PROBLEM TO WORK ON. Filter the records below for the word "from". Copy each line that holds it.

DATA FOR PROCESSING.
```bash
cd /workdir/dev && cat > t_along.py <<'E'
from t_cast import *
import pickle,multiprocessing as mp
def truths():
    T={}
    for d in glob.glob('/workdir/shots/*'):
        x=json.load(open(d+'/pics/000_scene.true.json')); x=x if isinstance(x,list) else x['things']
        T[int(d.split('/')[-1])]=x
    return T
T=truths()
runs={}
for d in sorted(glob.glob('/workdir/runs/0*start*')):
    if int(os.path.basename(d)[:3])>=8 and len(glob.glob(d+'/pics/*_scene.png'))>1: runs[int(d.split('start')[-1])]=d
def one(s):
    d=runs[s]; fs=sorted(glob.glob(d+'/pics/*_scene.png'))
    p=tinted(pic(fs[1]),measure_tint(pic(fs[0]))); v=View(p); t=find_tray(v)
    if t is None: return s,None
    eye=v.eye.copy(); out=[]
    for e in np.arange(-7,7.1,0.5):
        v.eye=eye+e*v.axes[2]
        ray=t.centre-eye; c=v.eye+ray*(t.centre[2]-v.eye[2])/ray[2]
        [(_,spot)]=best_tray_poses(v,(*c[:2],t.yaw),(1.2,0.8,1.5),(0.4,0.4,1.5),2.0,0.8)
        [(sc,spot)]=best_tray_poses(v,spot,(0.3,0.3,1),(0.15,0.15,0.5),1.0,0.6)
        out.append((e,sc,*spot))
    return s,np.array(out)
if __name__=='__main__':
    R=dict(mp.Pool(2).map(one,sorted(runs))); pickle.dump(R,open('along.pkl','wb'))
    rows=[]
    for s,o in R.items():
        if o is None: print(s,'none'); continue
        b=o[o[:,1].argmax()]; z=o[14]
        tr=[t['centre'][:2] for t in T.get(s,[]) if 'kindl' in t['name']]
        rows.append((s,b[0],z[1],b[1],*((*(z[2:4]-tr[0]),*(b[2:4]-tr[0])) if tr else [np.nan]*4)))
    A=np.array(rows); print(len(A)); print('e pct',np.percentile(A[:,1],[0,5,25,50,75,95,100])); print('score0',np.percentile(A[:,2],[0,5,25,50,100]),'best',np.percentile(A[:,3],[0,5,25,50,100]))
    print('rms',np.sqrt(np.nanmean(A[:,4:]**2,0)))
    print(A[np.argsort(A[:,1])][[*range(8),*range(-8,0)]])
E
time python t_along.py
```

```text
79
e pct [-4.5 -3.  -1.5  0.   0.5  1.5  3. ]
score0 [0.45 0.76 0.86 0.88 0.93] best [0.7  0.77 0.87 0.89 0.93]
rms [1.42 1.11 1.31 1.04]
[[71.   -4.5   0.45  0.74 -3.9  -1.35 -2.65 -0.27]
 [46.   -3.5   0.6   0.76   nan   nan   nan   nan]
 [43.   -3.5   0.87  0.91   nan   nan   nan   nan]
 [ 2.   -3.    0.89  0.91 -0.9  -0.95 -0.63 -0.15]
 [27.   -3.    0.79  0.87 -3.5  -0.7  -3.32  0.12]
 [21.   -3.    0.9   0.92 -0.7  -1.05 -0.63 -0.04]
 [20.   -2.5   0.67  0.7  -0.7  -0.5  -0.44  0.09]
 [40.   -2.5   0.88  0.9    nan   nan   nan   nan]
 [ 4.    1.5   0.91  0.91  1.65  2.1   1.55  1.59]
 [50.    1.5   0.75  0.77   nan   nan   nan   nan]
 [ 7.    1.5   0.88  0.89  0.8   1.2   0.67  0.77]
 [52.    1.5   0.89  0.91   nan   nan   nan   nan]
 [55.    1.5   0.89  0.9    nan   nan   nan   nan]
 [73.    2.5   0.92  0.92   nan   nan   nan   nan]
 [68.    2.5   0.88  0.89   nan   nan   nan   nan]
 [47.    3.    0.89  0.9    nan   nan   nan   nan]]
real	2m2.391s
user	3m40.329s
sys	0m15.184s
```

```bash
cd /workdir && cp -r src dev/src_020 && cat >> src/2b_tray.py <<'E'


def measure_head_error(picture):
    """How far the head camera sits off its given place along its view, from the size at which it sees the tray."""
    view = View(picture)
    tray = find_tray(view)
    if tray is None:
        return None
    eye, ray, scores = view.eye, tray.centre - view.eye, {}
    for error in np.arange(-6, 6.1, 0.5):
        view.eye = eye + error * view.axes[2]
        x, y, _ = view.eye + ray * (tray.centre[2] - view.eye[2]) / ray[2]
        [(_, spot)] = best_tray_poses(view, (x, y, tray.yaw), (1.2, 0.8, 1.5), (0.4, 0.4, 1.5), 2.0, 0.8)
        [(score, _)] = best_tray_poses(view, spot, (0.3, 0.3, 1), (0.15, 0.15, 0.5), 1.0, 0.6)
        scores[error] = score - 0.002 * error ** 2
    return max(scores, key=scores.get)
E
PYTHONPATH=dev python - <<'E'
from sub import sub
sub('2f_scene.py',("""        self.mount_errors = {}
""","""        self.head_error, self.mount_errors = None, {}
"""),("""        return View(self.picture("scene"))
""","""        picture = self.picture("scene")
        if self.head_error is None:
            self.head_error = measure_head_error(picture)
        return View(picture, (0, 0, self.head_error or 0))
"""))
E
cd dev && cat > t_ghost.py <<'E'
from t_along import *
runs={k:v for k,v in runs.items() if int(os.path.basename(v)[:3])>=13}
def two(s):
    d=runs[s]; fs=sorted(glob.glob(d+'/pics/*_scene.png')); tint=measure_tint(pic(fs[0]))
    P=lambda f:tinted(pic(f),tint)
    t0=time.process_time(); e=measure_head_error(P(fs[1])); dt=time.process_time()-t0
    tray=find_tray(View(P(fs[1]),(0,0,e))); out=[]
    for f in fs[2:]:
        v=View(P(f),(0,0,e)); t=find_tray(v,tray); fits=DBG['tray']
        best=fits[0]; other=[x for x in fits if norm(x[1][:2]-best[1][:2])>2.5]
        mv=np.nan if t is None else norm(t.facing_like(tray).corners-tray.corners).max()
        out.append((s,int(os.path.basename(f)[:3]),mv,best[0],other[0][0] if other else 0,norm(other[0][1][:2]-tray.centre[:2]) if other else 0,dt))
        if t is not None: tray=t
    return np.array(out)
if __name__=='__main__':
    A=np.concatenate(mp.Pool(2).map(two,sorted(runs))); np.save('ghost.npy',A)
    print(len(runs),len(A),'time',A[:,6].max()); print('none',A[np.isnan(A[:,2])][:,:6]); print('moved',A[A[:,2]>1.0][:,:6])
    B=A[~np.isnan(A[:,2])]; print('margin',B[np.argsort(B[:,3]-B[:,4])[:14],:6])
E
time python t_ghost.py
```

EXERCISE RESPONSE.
from t_cast import *
    """How far the head camera sits off its given place along its view, from the size at which it sees the tray."""
from sub import sub
from t_along import *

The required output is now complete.